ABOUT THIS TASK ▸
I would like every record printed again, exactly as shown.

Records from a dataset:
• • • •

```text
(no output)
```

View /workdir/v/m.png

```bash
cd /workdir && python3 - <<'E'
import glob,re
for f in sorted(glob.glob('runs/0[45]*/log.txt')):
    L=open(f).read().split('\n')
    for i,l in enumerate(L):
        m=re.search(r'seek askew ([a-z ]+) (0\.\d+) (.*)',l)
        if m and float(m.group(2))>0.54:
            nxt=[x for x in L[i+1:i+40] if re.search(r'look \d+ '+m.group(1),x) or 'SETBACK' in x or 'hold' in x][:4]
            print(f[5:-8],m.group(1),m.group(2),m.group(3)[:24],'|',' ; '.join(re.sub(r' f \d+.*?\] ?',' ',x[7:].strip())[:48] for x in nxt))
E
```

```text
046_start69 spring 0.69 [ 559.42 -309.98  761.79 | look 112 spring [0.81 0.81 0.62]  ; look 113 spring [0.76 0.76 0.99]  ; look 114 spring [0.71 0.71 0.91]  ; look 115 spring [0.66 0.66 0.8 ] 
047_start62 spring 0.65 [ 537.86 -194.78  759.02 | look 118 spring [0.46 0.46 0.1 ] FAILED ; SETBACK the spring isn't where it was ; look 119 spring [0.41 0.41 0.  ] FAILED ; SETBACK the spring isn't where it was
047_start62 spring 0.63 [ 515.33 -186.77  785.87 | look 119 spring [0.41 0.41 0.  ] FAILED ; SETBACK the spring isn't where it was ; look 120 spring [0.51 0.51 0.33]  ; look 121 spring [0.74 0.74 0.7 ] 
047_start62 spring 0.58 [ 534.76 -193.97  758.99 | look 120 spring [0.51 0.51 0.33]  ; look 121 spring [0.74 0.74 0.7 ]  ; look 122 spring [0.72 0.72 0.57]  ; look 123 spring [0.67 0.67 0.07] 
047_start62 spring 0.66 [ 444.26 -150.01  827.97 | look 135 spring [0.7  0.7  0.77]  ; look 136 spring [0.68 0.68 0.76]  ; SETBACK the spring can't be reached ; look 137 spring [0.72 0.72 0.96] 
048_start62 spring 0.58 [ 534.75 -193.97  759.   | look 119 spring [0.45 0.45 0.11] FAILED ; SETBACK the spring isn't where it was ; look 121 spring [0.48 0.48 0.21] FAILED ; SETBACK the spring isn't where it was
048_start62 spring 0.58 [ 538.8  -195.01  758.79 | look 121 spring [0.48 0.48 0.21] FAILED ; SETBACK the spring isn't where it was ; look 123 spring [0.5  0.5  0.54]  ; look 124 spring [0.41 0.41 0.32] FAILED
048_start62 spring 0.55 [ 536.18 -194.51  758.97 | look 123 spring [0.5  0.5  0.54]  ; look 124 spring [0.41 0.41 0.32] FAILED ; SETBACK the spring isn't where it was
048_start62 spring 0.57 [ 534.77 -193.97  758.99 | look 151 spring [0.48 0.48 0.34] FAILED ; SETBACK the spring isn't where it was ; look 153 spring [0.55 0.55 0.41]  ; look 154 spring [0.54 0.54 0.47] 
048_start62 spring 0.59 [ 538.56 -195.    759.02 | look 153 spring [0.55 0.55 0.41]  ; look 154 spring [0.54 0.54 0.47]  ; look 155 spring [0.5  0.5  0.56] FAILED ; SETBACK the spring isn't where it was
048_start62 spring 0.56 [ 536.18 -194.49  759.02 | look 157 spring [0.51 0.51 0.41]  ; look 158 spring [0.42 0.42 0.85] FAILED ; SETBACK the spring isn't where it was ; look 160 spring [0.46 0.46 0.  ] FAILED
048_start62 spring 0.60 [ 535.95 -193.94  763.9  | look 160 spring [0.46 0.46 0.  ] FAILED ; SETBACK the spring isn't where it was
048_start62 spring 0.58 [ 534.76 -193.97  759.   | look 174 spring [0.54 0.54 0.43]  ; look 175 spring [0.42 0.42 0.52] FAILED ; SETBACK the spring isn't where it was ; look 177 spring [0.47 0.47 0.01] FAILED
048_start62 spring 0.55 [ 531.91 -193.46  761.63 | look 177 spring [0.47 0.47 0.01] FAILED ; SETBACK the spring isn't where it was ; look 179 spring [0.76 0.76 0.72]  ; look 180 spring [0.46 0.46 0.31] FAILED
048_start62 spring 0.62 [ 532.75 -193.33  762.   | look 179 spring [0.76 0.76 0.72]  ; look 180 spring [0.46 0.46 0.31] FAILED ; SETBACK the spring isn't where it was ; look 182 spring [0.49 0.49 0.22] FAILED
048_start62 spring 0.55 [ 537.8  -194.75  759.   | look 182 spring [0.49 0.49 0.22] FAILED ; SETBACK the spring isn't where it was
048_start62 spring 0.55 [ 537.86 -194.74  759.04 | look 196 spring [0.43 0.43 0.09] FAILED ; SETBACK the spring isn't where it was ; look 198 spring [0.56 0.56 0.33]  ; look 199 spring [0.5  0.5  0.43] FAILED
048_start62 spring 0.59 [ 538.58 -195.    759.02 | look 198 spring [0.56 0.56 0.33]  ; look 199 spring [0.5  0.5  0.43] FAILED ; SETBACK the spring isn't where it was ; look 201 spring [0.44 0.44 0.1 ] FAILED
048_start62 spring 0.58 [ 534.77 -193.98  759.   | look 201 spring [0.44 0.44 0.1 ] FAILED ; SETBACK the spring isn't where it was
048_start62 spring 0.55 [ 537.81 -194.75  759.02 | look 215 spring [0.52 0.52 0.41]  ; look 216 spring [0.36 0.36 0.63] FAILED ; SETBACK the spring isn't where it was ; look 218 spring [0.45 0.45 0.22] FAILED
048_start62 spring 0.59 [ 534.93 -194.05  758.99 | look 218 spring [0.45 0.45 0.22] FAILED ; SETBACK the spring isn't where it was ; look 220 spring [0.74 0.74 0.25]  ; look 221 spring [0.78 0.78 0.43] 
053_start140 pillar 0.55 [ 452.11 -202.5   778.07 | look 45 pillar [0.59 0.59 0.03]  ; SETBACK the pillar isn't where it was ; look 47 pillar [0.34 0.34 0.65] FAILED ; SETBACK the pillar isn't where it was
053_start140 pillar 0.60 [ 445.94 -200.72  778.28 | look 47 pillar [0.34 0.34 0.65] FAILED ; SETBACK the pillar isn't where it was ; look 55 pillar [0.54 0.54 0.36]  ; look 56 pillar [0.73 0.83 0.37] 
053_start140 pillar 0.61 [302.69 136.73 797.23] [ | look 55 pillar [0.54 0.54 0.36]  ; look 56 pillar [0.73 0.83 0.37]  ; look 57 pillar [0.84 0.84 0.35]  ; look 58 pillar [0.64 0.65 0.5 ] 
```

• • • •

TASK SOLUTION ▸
```text
(no output)
```

View /workdir/v/m.png

```bash
cd /workdir && python3 - <<'E'
import glob,re
for f in sorted(glob.glob('runs/0[45]*/log.txt')):
    L=open(f).read().split('\n')
    for i,l in enumerate(L):
        m=re.search(r'seek askew ([a-z ]+) (0\.\d+) (.*)',l)
        if m and float(m.group(2))>0.54:
            nxt=[x for x in L[i+1:i+40] if re.search(r'look \d+ '+m.group(1),x) or 'SETBACK' in x or 'hold' in x][:4]
            print(f[5:-8],m.group(1),m.group(2),m.group(3)[:24],'|',' ; '.join(re.sub(r' f \d+.*?\] ?',' ',x[7:].strip())[:48] for x in nxt))
E
```

```text
046_start69 spring 0.69 [ 559.42 -309.98  761.79 | look 112 spring [0.81 0.81 0.62]  ; look 113 spring [0.76 0.76 0.99]  ; look 114 spring [0.71 0.71 0.91]  ; look 115 spring [0.66 0.66 0.8 ] 
047_start62 spring 0.65 [ 537.86 -194.78  759.02 | look 118 spring [0.46 0.46 0.1 ] FAILED ; SETBACK the spring isn't where it was ; look 119 spring [0.41 0.41 0.  ] FAILED ; SETBACK the spring isn't where it was
047_start62 spring 0.63 [ 515.33 -186.77  785.87 | look 119 spring [0.41 0.41 0.  ] FAILED ; SETBACK the spring isn't where it was ; look 120 spring [0.51 0.51 0.33]  ; look 121 spring [0.74 0.74 0.7 ] 
047_start62 spring 0.58 [ 534.76 -193.97  758.99 | look 120 spring [0.51 0.51 0.33]  ; look 121 spring [0.74 0.74 0.7 ]  ; look 122 spring [0.72 0.72 0.57]  ; look 123 spring [0.67 0.67 0.07] 
047_start62 spring 0.66 [ 444.26 -150.01  827.97 | look 135 spring [0.7  0.7  0.77]  ; look 136 spring [0.68 0.68 0.76]  ; SETBACK the spring can't be reached ; look 137 spring [0.72 0.72 0.96] 
048_start62 spring 0.58 [ 534.75 -193.97  759.   | look 119 spring [0.45 0.45 0.11] FAILED ; SETBACK the spring isn't where it was ; look 121 spring [0.48 0.48 0.21] FAILED ; SETBACK the spring isn't where it was
048_start62 spring 0.58 [ 538.8  -195.01  758.79 | look 121 spring [0.48 0.48 0.21] FAILED ; SETBACK the spring isn't where it was ; look 123 spring [0.5  0.5  0.54]  ; look 124 spring [0.41 0.41 0.32] FAILED
048_start62 spring 0.55 [ 536.18 -194.51  758.97 | look 123 spring [0.5  0.5  0.54]  ; look 124 spring [0.41 0.41 0.32] FAILED ; SETBACK the spring isn't where it was
048_start62 spring 0.57 [ 534.77 -193.97  758.99 | look 151 spring [0.48 0.48 0.34] FAILED ; SETBACK the spring isn't where it was ; look 153 spring [0.55 0.55 0.41]  ; look 154 spring [0.54 0.54 0.47] 
048_start62 spring 0.59 [ 538.56 -195.    759.02 | look 153 spring [0.55 0.55 0.41]  ; look 154 spring [0.54 0.54 0.47]  ; look 155 spring [0.5  0.5  0.56] FAILED ; SETBACK the spring isn't where it was
048_start62 spring 0.56 [ 536.18 -194.49  759.02 | look 157 spring [0.51 0.51 0.41]  ; look 158 spring [0.42 0.42 0.85] FAILED ; SETBACK the spring isn't where it was ; look 160 spring [0.46 0.46 0.  ] FAILED
048_start62 spring 0.60 [ 535.95 -193.94  763.9  | look 160 spring [0.46 0.46 0.  ] FAILED ; SETBACK the spring isn't where it was
048_start62 spring 0.58 [ 534.76 -193.97  759.   | look 174 spring [0.54 0.54 0.43]  ; look 175 spring [0.42 0.42 0.52] FAILED ; SETBACK the spring isn't where it was ; look 177 spring [0.47 0.47 0.01] FAILED
048_start62 spring 0.55 [ 531.91 -193.46  761.63 | look 177 spring [0.47 0.47 0.01] FAILED ; SETBACK the spring isn't where it was ; look 179 spring [0.76 0.76 0.72]  ; look 180 spring [0.46 0.46 0.31] FAILED
048_start62 spring 0.62 [ 532.75 -193.33  762.   | look 179 spring [0.76 0.76 0.72]  ; look 180 spring [0.46 0.46 0.31] FAILED ; SETBACK the spring isn't where it was ; look 182 spring [0.49 0.49 0.22] FAILED
048_start62 spring 0.55 [ 537.8  -194.75  759.   | look 182 spring [0.49 0.49 0.22] FAILED ; SETBACK the spring isn't where it was
048_start62 spring 0.55 [ 537.86 -194.74  759.04 | look 196 spring [0.43 0.43 0.09] FAILED ; SETBACK the spring isn't where it was ; look 198 spring [0.56 0.56 0.33]  ; look 199 spring [0.5  0.5  0.43] FAILED
048_start62 spring 0.59 [ 538.58 -195.    759.02 | look 198 spring [0.56 0.56 0.33]  ; look 199 spring [0.5  0.5  0.43] FAILED ; SETBACK the spring isn't where it was ; look 201 spring [0.44 0.44 0.1 ] FAILED
048_start62 spring 0.58 [ 534.77 -193.98  759.   | look 201 spring [0.44 0.44 0.1 ] FAILED ; SETBACK the spring isn't where it was
048_start62 spring 0.55 [ 537.81 -194.75  759.02 | look 215 spring [0.52 0.52 0.41]  ; look 216 spring [0.36 0.36 0.63] FAILED ; SETBACK the spring isn't where it was ; look 218 spring [0.45 0.45 0.22] FAILED
048_start62 spring 0.59 [ 534.93 -194.05  758.99 | look 218 spring [0.45 0.45 0.22] FAILED ; SETBACK the spring isn't where it was ; look 220 spring [0.74 0.74 0.25]  ; look 221 spring [0.78 0.78 0.43] 
053_start140 pillar 0.55 [ 452.11 -202.5   778.07 | look 45 pillar [0.59 0.59 0.03]  ; SETBACK the pillar isn't where it was ; look 47 pillar [0.34 0.34 0.65] FAILED ; SETBACK the pillar isn't where it was
053_start140 pillar 0.60 [ 445.94 -200.72  778.28 | look 47 pillar [0.34 0.34 0.65] FAILED ; SETBACK the pillar isn't where it was ; look 55 pillar [0.54 0.54 0.36]  ; look 56 pillar [0.73 0.83 0.37] 
053_start140 pillar 0.61 [302.69 136.73 797.23] [ | look 55 pillar [0.54 0.54 0.36]  ; look 56 pillar [0.73 0.83 0.37]  ; look 57 pillar [0.84 0.84 0.35]  ; look 58 pillar [0.64 0.65 0.5 ] 
```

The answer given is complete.